Adamu is succeeded on the Assyrian King List by Yangi and then a further fourteen rulers: Suhlamu, Harharu, Mandaru, Imsu, Harsu, Didanu, Hana, Zuabu, Nuabu, Abazu, Belu, Azarah, Ushpia and Apiashal. Nothing concrete is yet known about these names, although it has been noted that a much later Babylonian tablet listing the ancestral lineage of Hammurabi of Babylon, seems to have copied the same names from Tudiya through Nuabu, though in a heavily corrupted form. The earliest Assyrian kings (such as Adamu), who are recorded as “kings who lived in tents”, had at first been independent semi-nomadic pastoralist rulers, moreover; Assyria was originally an oligarchy rather than a monarchy. These kings had at some point become fully urbanized and founded the city-state of Assur.[5]

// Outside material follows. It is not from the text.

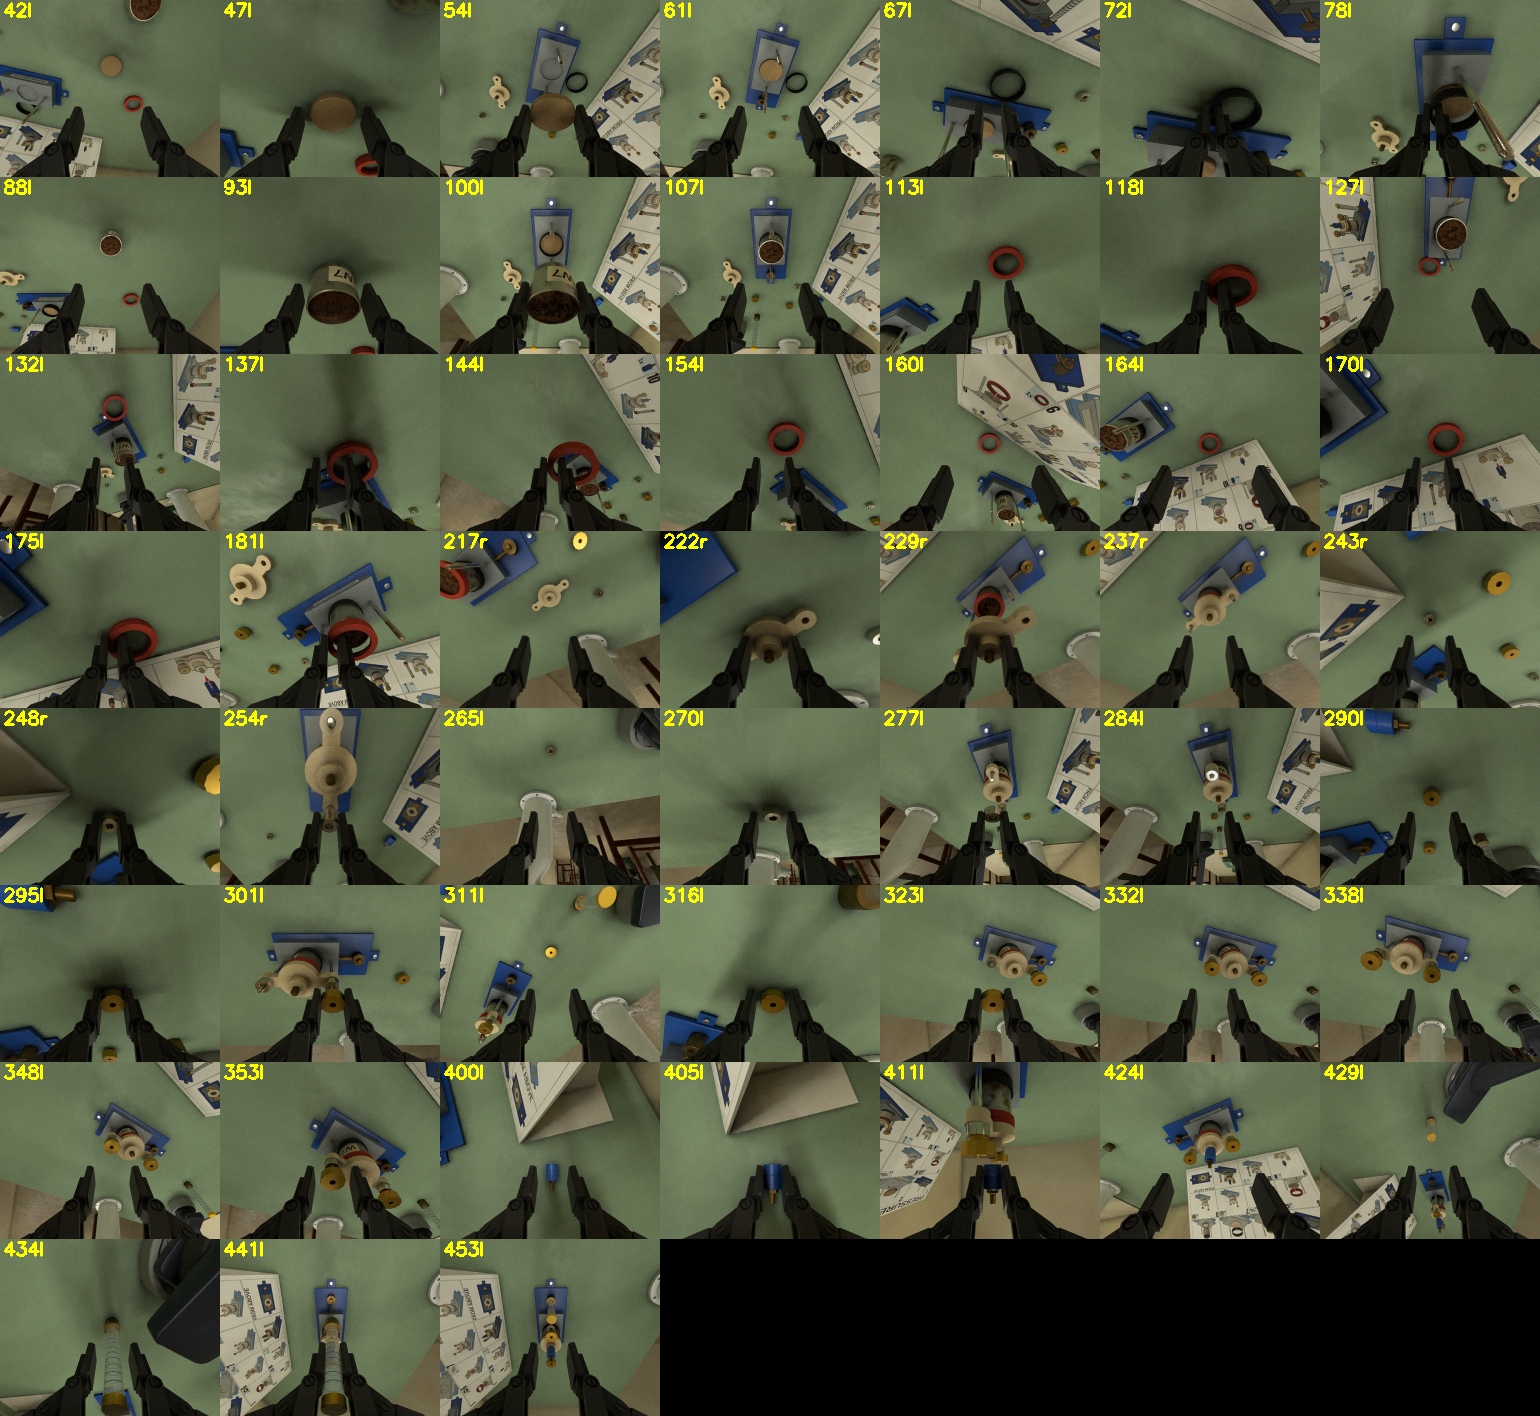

The Assyrians and Sumerians had become subject to the Akkadians, centered in central Mesopotamia c. 2400 BC. The Akkadian Empire claimed to encompass the surrounding, “four corners of the world”. Assyrian rulers had become subject to Sargon of Akkad and his successors, and the city-state of Assur had become a regional administrative center of the Empire, implicated by the Nuzi tablets.[6]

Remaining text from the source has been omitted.